55万部の大ヒットを記録した『私は私のままで生きることにした』、2024年本屋大賞の翻訳小説部門の受賞作『ようこそ、ヒュナム洞書店へ』など、韓国文学への注目が年々高まっている。現在、日本で翻訳出版されている韓国の本は年間200~300タイトルで、15年で約20倍に増加した。キム・スンボクさんはこうした韓国文学ブームの立役者であり、日韓の出版関係者によく知られた存在だ。出版社、韓国語の本を販売する書店を経営し、翻訳エージェントとしても活動。翻訳者を育成するスクールやコンクールも主催している。キムさんの書店で週に一日働き、翻訳スクールに通ったこともある日韓ミックスの久保が聞く。

聞き手/久保 佳那

韓国文学は一過性のブームではなく、文化として定着しつつある

ーーキムさんと顔を合わせる機会は多いですが、今日は改めて韓国文学の日本での広がりについて聞かせてください。キムさんが、日本における韓国文学の広がりを感じ始めたのはいつ頃ですか?

キム:2018年に日本で翻訳出版された『82年生まれ、キム・ジヨン』(筑摩書房)でしょうね。韓国でフェミニズムの波が起き始めた頃に爆発的にヒットして、日本でも約29万部売れました。結婚・出産を機に仕事を辞めてキャリアが断絶した女性を描いています。本を読んだ女性K-POPアイドルがSNSに感想を投稿したところ、「フェミニズムの発言をした」と男性ファンが反発し、アイドルの写真やグッズが破損される事態にまで発展しました。
韓国で社会現象を巻き起こした本です。私自身も初めて読んだ時に「この本が韓国文学のヨン様のような存在になるだろう」と直感し、勢いよくコラムに書いたことを覚えています。

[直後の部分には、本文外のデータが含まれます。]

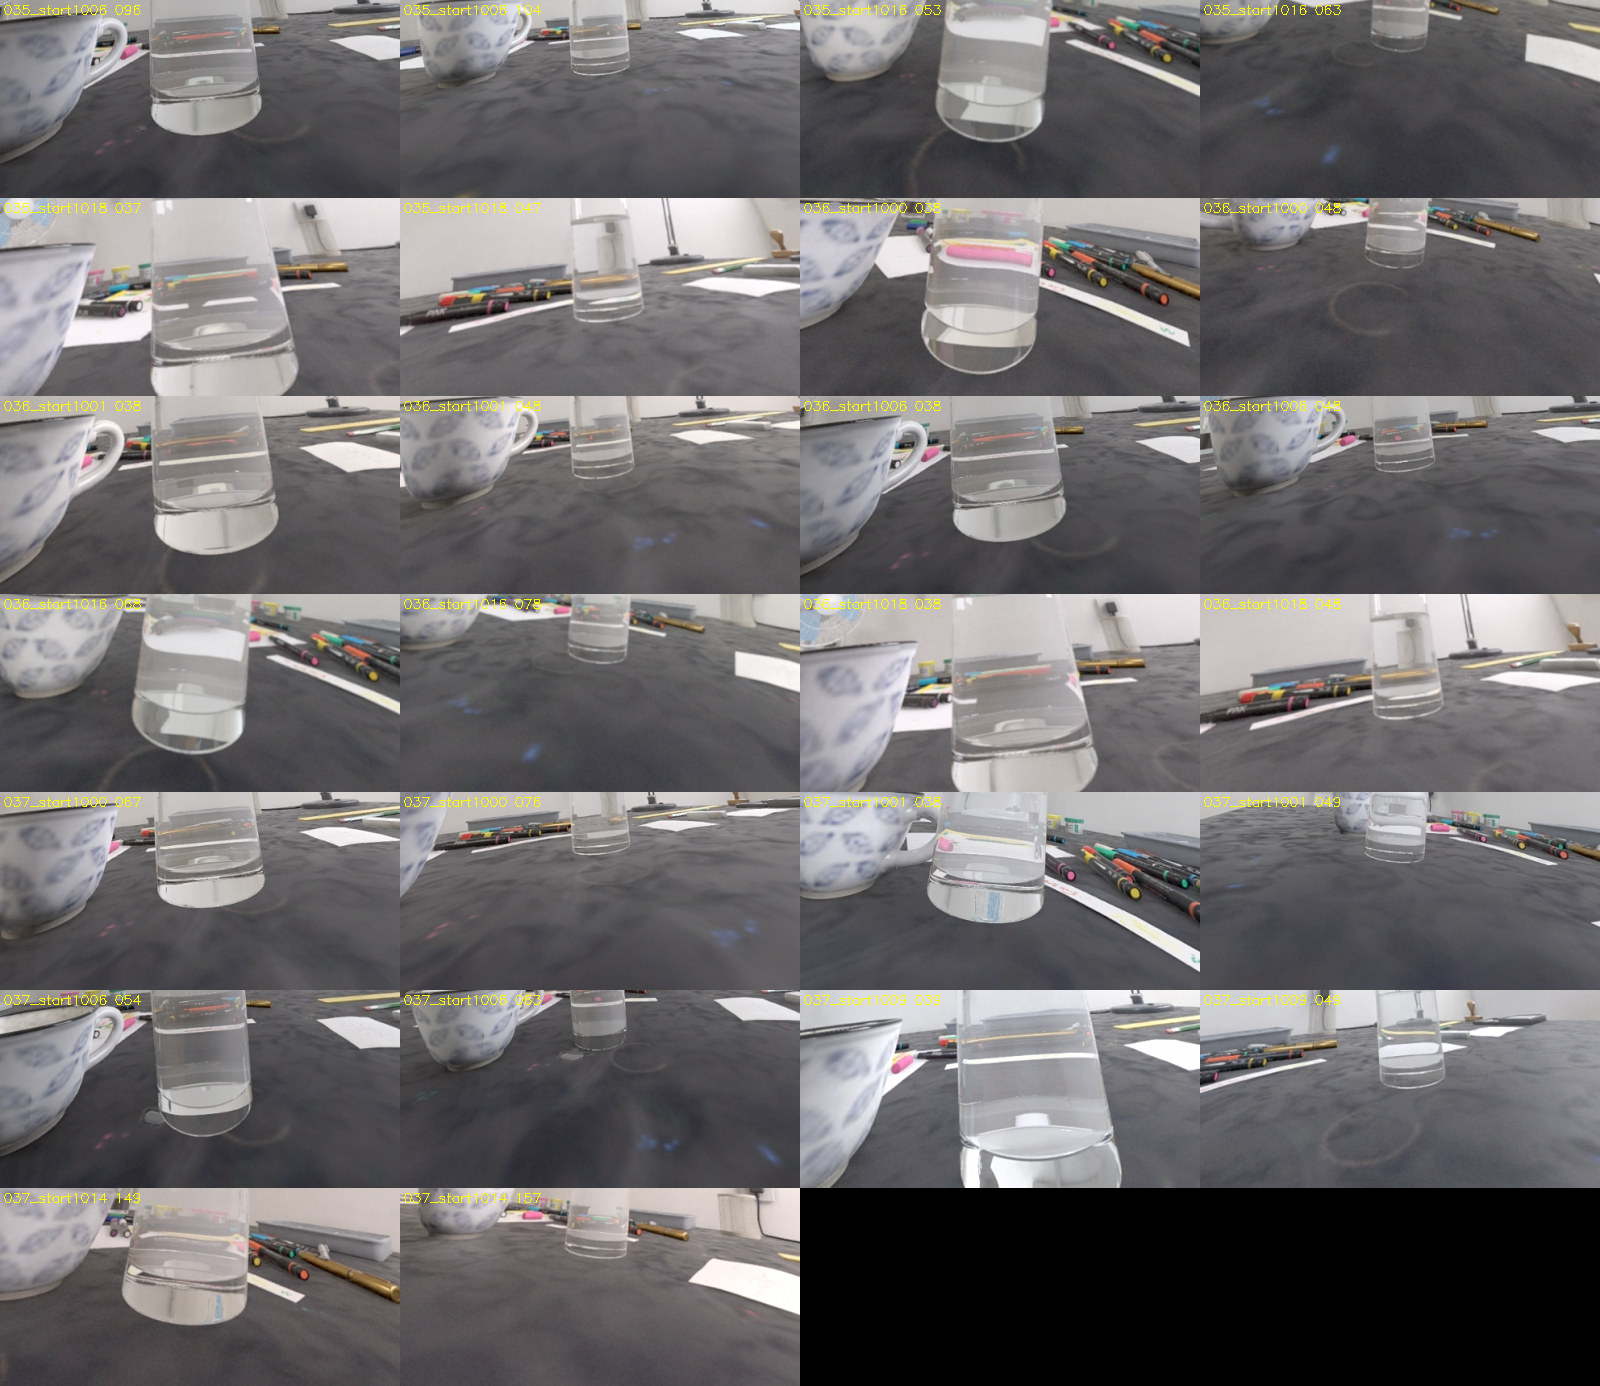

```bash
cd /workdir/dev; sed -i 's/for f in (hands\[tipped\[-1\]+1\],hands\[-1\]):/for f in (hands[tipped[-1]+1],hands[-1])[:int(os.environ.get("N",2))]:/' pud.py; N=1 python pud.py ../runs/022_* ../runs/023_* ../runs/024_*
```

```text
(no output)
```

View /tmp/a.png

ーーキムさんが仲介して生まれた韓国文学のヒット本も数多くありますよね。イラストエッセイのブームを作った『私は私のままで生きることにした』(ワニブックス)も、キムさんが仲介したと聞きました。

キム:韓国でこの本を見つけて「きっと興味を持ってくれるだろう」と思ってワニブックスに提案したところ、日本で55万部を突破する大ヒットになりました。また、『あやうく一生懸命生きるところだった』(ダイヤモンド社)については出版社と翻訳者をつなげました。翻訳者となった岡崎さんから「この本を翻訳したい」と相談されたとき、ちょうどダイヤモンド社からも「翻訳者を紹介してほしい」と依頼されていたので両者を引き合わせたんです。この本も約15万部を販売するヒット作になりました。

ーーキムさんが韓国の翻訳本の出版を始めたのは15年ほど前ですよね。そのときはどんな状況でしたか?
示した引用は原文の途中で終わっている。